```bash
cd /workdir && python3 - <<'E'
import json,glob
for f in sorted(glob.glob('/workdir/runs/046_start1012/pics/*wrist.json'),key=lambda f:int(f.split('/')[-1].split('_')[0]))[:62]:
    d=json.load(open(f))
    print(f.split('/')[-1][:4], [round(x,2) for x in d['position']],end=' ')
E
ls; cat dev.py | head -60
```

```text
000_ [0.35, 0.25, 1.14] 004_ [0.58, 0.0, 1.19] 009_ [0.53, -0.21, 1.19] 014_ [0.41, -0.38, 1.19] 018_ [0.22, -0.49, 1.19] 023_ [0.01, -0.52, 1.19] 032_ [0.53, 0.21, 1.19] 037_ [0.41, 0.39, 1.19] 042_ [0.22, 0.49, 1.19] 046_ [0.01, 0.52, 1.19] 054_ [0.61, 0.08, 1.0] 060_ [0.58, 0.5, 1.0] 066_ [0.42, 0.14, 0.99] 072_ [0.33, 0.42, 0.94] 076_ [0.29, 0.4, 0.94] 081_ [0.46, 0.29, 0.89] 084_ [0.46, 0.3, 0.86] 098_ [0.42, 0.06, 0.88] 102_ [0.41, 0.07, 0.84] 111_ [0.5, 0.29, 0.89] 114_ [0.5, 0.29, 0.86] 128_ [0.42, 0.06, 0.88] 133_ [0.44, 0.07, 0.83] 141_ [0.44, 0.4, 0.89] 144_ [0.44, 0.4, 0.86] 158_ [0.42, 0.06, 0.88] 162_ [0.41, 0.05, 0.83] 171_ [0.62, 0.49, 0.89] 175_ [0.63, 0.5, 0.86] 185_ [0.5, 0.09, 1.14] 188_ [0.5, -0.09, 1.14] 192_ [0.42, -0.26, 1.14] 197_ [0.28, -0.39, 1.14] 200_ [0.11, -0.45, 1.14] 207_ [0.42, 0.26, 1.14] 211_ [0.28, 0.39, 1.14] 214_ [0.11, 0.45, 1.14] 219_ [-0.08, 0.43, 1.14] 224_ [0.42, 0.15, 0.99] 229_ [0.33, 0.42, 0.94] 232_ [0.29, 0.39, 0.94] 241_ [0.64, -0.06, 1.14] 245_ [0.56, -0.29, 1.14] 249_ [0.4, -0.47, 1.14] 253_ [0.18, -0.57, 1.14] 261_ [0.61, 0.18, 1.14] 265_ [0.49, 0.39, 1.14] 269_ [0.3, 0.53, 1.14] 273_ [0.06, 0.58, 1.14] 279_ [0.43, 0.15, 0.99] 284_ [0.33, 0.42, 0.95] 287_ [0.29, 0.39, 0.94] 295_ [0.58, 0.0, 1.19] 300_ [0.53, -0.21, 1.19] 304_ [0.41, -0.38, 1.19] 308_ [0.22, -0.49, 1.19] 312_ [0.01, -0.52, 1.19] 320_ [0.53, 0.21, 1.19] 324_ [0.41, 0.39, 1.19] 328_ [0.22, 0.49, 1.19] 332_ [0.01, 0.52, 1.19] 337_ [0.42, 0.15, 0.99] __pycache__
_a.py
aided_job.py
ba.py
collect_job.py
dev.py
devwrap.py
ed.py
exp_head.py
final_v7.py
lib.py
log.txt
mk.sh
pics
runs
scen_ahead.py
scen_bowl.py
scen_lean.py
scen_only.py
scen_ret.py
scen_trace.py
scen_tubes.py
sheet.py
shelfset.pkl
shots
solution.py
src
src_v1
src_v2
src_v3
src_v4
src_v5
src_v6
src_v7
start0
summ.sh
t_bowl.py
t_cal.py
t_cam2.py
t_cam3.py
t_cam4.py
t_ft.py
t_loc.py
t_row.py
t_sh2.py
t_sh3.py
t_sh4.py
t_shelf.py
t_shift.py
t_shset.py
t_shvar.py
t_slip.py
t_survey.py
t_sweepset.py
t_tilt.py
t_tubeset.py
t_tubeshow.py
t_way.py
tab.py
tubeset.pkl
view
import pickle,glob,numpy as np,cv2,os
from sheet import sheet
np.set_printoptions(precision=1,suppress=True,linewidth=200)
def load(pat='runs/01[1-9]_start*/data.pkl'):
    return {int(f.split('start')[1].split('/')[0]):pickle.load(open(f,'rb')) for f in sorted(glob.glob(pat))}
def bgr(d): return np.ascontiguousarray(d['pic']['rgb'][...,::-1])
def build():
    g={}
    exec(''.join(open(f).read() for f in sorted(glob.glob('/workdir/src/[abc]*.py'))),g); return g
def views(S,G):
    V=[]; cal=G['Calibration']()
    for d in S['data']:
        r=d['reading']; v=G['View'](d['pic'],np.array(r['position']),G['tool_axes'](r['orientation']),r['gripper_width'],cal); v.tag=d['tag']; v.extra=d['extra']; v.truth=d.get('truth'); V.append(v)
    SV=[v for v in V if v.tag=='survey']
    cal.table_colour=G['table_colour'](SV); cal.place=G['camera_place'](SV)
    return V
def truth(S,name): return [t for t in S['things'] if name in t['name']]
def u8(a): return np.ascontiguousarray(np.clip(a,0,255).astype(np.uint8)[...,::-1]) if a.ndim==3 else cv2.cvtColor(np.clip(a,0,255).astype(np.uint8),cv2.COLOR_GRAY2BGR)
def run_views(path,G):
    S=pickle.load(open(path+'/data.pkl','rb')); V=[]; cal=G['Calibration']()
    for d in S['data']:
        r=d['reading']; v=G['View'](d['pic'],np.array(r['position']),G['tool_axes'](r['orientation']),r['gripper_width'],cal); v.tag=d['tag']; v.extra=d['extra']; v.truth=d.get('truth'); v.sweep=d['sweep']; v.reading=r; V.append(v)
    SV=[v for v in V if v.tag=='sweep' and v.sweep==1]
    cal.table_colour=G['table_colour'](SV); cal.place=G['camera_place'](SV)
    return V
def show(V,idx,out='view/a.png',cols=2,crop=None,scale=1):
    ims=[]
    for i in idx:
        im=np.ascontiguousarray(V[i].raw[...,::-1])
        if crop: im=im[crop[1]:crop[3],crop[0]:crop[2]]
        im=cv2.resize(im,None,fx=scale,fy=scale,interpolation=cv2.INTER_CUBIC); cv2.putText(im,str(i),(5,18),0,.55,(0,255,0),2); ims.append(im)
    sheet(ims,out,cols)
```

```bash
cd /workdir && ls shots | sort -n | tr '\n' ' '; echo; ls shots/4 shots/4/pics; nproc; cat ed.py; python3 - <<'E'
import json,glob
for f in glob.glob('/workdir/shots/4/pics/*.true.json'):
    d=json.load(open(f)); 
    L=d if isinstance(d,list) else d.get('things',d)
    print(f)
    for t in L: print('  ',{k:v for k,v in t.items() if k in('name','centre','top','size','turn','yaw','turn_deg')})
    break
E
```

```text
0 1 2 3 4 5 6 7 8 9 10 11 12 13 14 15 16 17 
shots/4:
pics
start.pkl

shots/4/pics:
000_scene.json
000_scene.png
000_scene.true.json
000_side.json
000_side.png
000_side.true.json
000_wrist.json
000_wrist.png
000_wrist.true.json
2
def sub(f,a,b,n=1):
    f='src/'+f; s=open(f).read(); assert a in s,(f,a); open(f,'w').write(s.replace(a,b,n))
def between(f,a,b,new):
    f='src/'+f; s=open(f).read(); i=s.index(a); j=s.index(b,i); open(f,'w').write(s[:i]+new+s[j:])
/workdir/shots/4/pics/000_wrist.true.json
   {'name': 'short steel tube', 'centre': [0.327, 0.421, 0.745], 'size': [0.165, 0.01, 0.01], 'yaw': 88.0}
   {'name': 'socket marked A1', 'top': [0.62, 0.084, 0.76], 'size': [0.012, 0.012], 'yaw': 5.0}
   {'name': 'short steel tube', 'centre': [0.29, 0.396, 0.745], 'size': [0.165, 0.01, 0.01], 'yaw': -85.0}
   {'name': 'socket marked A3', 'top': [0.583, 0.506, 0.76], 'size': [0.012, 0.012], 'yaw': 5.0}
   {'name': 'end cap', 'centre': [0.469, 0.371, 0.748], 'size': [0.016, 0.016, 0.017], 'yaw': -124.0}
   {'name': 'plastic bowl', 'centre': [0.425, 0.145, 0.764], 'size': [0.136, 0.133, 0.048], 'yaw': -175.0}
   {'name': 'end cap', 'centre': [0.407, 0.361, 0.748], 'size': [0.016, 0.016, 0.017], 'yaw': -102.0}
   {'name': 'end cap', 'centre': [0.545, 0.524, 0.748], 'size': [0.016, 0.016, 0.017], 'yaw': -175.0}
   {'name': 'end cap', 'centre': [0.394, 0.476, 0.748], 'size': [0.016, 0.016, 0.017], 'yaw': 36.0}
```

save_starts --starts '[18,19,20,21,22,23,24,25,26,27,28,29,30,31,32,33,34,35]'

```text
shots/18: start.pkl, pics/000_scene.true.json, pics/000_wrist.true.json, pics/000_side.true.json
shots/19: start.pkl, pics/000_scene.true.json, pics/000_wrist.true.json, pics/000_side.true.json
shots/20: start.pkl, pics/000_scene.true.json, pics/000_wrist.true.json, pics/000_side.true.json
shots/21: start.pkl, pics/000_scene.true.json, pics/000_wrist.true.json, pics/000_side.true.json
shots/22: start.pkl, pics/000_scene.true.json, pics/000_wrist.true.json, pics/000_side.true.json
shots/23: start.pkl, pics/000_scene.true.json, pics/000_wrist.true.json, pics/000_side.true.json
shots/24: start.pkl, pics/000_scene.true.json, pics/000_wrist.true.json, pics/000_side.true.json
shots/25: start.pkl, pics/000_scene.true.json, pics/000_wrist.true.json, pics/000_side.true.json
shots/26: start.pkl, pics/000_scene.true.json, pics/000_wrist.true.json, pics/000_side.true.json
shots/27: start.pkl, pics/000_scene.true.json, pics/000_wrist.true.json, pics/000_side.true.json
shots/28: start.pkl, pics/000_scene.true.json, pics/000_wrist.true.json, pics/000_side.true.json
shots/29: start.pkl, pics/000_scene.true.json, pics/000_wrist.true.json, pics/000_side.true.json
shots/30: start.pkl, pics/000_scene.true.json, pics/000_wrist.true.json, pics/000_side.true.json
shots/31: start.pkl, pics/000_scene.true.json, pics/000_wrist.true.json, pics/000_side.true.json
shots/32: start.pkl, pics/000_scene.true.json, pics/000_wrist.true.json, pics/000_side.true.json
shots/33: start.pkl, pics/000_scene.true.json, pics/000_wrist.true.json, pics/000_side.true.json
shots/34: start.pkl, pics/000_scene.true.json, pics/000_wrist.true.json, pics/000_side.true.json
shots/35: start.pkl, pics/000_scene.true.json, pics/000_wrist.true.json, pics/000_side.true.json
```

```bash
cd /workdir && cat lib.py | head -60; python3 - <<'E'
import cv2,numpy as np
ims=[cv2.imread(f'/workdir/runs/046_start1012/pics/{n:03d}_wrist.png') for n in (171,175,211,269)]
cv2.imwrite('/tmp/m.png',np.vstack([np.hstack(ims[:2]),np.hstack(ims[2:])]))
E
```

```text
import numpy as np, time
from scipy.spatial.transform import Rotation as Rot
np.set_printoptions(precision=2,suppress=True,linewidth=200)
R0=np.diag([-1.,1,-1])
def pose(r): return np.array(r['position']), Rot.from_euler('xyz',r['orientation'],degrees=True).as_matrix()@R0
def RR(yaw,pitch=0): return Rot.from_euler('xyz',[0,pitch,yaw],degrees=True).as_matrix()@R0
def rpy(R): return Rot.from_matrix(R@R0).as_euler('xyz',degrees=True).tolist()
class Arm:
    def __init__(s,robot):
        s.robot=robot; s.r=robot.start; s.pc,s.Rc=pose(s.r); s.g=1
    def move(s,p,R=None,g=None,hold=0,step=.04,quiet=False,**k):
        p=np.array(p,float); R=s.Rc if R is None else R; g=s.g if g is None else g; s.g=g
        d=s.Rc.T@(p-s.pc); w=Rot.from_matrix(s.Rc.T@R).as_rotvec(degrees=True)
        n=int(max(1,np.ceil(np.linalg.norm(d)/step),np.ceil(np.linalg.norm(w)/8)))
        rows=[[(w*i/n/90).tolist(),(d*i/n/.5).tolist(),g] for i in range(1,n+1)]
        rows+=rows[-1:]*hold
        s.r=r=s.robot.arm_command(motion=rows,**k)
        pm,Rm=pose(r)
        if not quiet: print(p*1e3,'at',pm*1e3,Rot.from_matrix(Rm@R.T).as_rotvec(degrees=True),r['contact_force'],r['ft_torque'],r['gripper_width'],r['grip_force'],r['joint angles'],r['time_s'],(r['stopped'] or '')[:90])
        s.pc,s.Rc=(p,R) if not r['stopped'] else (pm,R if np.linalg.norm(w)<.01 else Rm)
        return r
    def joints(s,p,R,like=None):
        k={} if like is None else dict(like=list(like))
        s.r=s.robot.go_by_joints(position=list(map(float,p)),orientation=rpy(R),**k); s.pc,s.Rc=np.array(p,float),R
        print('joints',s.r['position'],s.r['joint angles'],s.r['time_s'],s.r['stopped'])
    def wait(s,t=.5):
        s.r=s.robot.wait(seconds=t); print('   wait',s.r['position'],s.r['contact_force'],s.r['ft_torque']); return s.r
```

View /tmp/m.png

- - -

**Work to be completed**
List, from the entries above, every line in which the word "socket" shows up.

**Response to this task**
   {'name': 'socket marked A1', 'top': [0.62, 0.084, 0.76], 'size': [0.012, 0.012], 'yaw': 5.0}
   {'name': 'socket marked A3', 'top': [0.583, 0.506, 0.76], 'size': [0.012, 0.012], 'yaw': 5.0}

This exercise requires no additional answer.